It is significant that, on the occasion of the 500th anniversary of the Reformation, Evangelical and Catholic Christians take up the occasion, of the common commemoration of historical events of the past, to put Christ again at the center of their relations. In fact, “the question of God,” on “how there can be a merciful God” was the “profound passion, the mainspring of Luther’s life and his entire journey” (cf. Benedict XVI, Meeting with the Representatives of the Evangelical Church in Germany, September 23, 2011). What animated and made the Reformers anxious was, at bottom, to point out the way to Christ. It is what must be at heart for us also today, after having undertaken again, thanks be to God, a common path.
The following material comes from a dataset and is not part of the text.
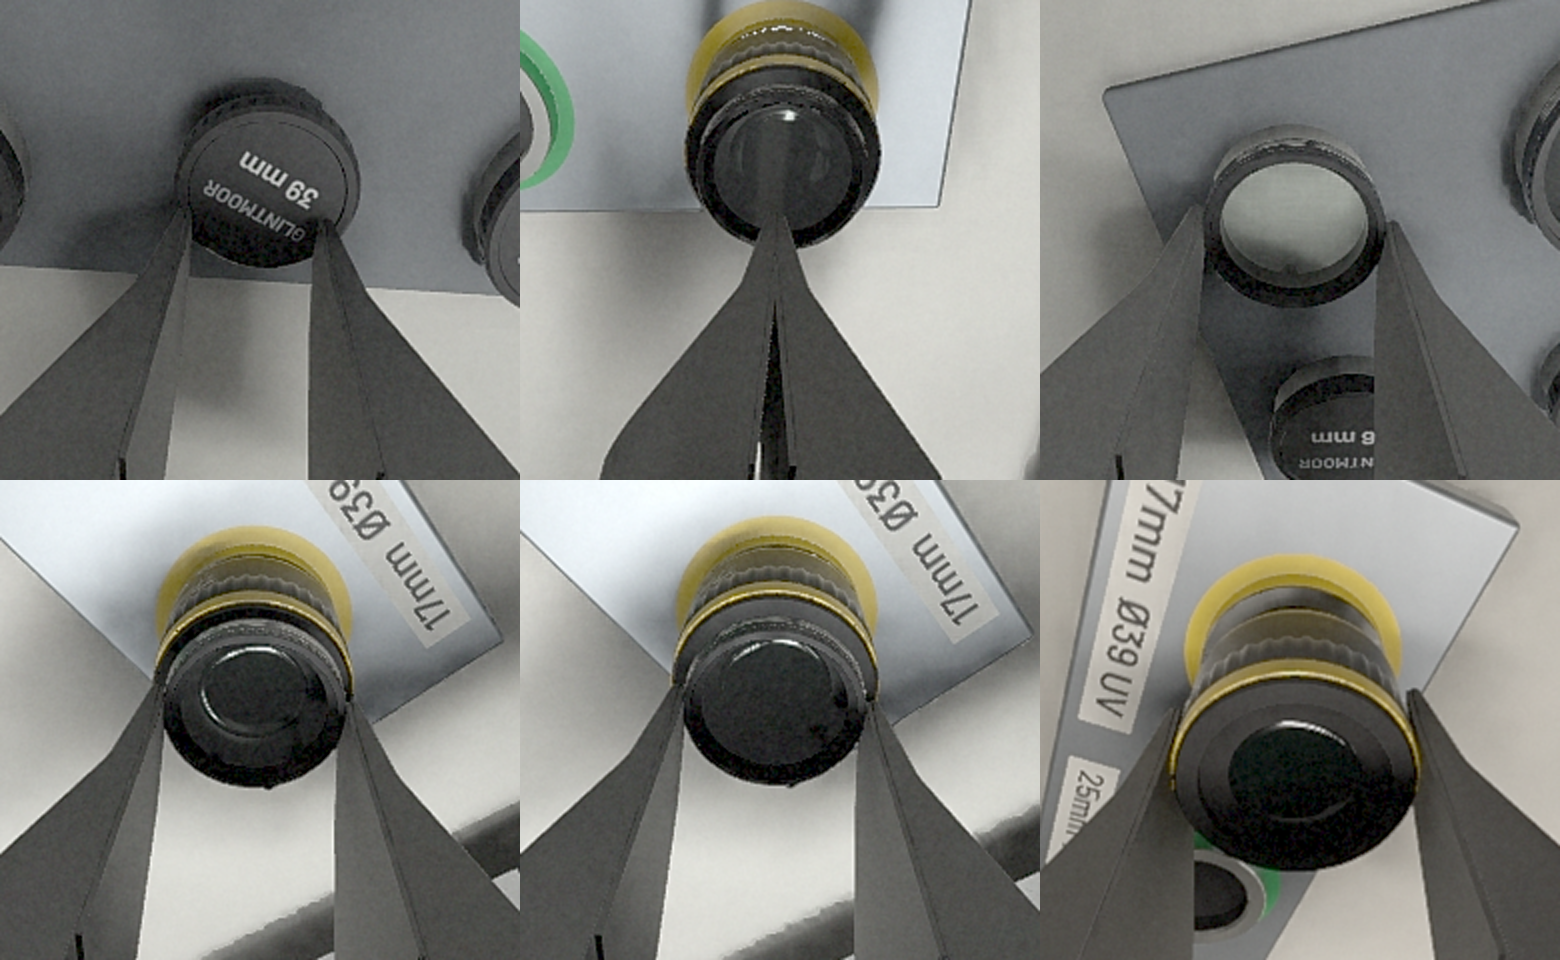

This year of commemoration offers us the opportunity to take a further step forward, looking at the past without rancor, but according to Christ and in communion with Him, to propose again to the men and women of our time the radical novelty of Jesus, God’s limitless mercy: precisely what the Reformers at their time wished to stimulate. The fact that their call to renewal sparked developments that led to divisions among Christians was certainly tragic. Believers no longer felt themselves brothers and sisters in the faith, but adversaries and competitors: for too long they have fueled hostility and were avid in fights, fomented by political and power interests, sometimes without having the least scruples in using violence against one another, brothers against brothers. Today, instead, we thank God because finally, “we have put down all that is a burden,” and “we run”, fraternally, “with perseverance on the course that is before us, keeping our gaze fixed on Jesus” (Hebrews 12:1-2).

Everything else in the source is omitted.